20. A system, comprising:

deterministically-operating automatic test equipment; and

a memory device connected to the automatic test equipment, the memory device comprising: a memory circuit, a built-in self-test system (BIST) operable to perform a test sequence that tests the memory circuit, the test sequence comprising a write operation in which one or more test patterns are written at memory locations in the memory circuit, and a read operation in which respective output patterns are read from the memory locations; a lossless compressor connected to receive from the BIST diagnostic patterns corresponding to the output patterns, the compressor operable to compress the diagnostic patterns losslessly to generate compressed diagnostic information; and a diagnostic information output coupled to receive the compressed diagnostic information generated by the lossless compressor and operable at one or more predetermined points in the test sequence to output the compressed diagnostic information to the automatic test equipment.

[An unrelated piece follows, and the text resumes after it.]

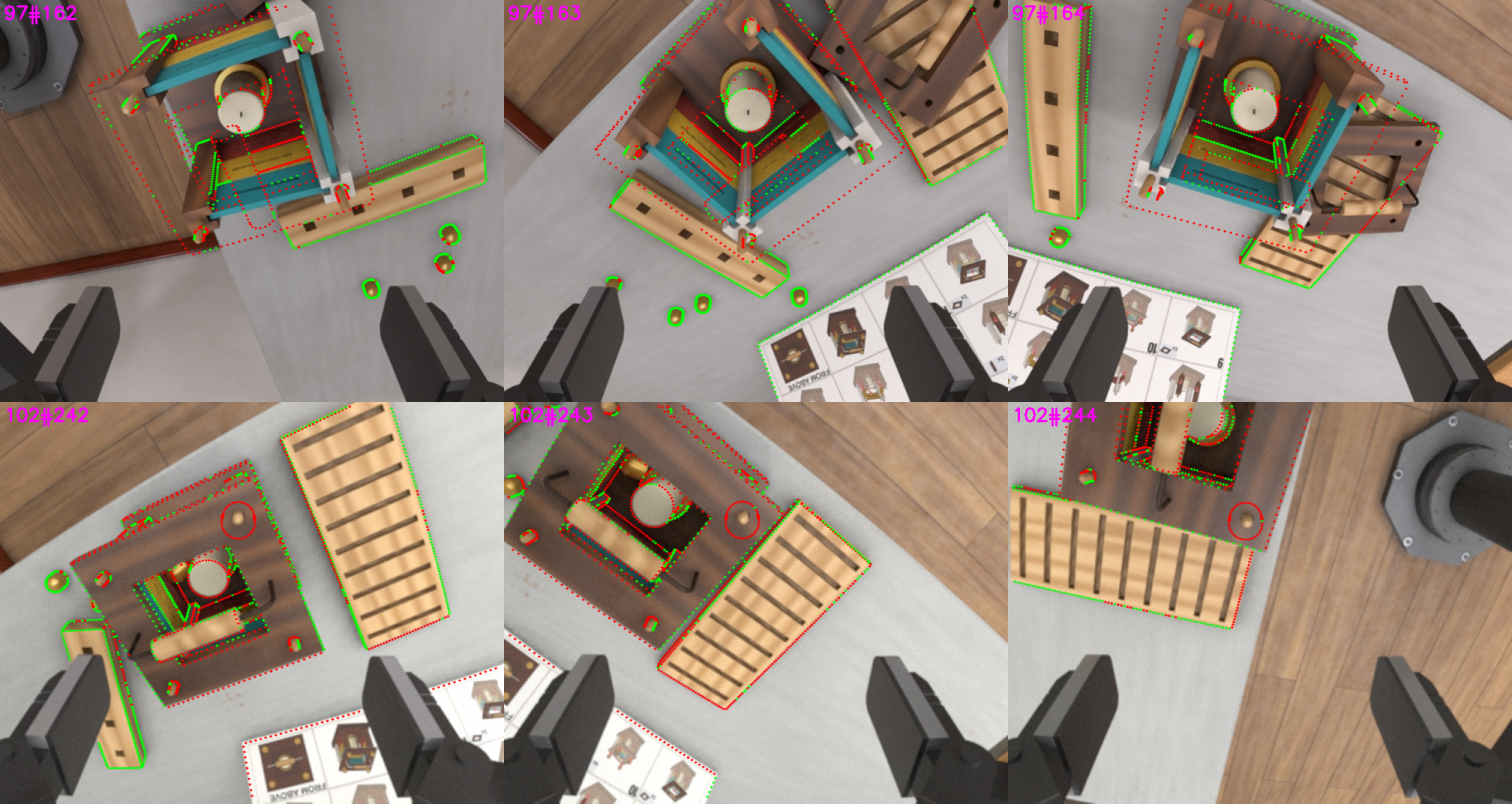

21. The system of claim 20, additionally comprising a buffer connected to receive the compressed diagnostic information and operable to store the compressed diagnostic information temporarily.

22. The system of claim 21, in which the buffer constitutes part of the memory device, is connected to receive the compressed diagnostic information from the lossless compressor and is operable at the one or more predetermined points in the test sequence to output the compressed diagnostic information to the ATE.

23. The system of claim 22, in which the one or more predetermined points in the test sequence is a single point at the end of the test sequence.

24. The system of claim 21, in which the buffer constitutes part of the ATE and is connected to receive the compressed diagnostic information from the memory device at the one or more predetermined points in the test sequence.

25. The system of claim 20, in which the diagnostic patterns corresponding to the output patterns comprise the respective output patterns.

26. The system of claim 20, the memory device additionally comprises a difference pattern generator connected to the BIST to receive the output patterns and, for each of the output patterns, a corresponding expected pattern identical to the test pattern written at the memory location from which the one of the output pattern was read, the difference pattern generator operable to generate respective difference patterns from the output patterns and the corresponding expected patterns as the diagnostic patterns corresponding to the output patterns.